Шопенгауэр постоянно умаляет значение своих современников и современной эпохи не потому, что в ней нет ярких личностей, а потому, что их голоса заглушаются суетой обыденных дней, порождаемой растущим увлечением обыденным письмом и чтением. Для массы, которая получила большие возможности для самовыражения, имеет значение только то, что может служить самосохранению и удовлетворению жизнеутверждающих иллюзий.

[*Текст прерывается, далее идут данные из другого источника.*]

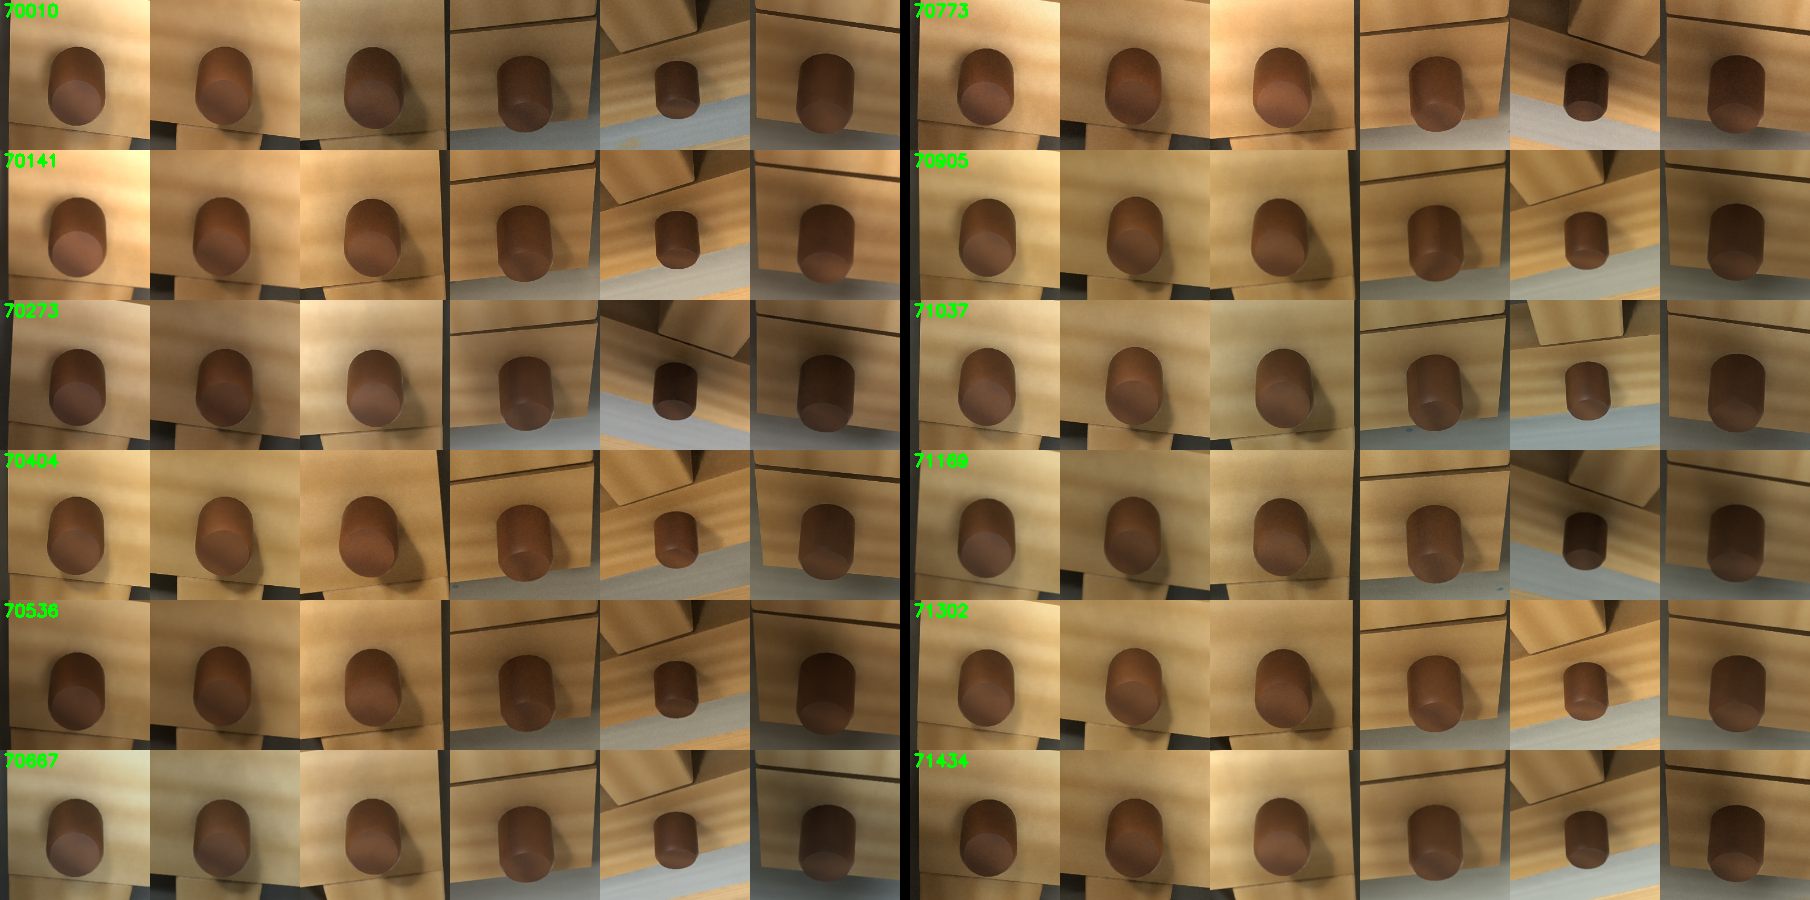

Эта мысль Шопенгауэра стала диагнозом, развитым Ортегой-и-Гассетом в XX веке, когда тот, исследуя «восстание масс», говорил о проблемах массовой культуры.

Средний человек — «фабричный товар» — охвачен страхом. Он хочет пребывать в тихой мировоззренческой гавани, льстящей ему и покоящей его. Поэтому в различные формы выливается его вера в Бога, который заботится о таких людях и сулит им лучшую долю. Неважно, как этот бог называется: «историей», «абсолютным духом», «природой», «наукой» и пр. Все эти древние или переодетые в современные одежды посулы не обеспечивают защиты; на самом деле они постоянно воспроизводят лишенную смысла человеческую бездомность. При этом люди стремятся найти опору в так называемом общественном мнении, которое оказывается всего лишь блуждающим огнем, а вовсе не путеводной звездой. Истинный же философ не имеет защиты, зато он воистину свободен.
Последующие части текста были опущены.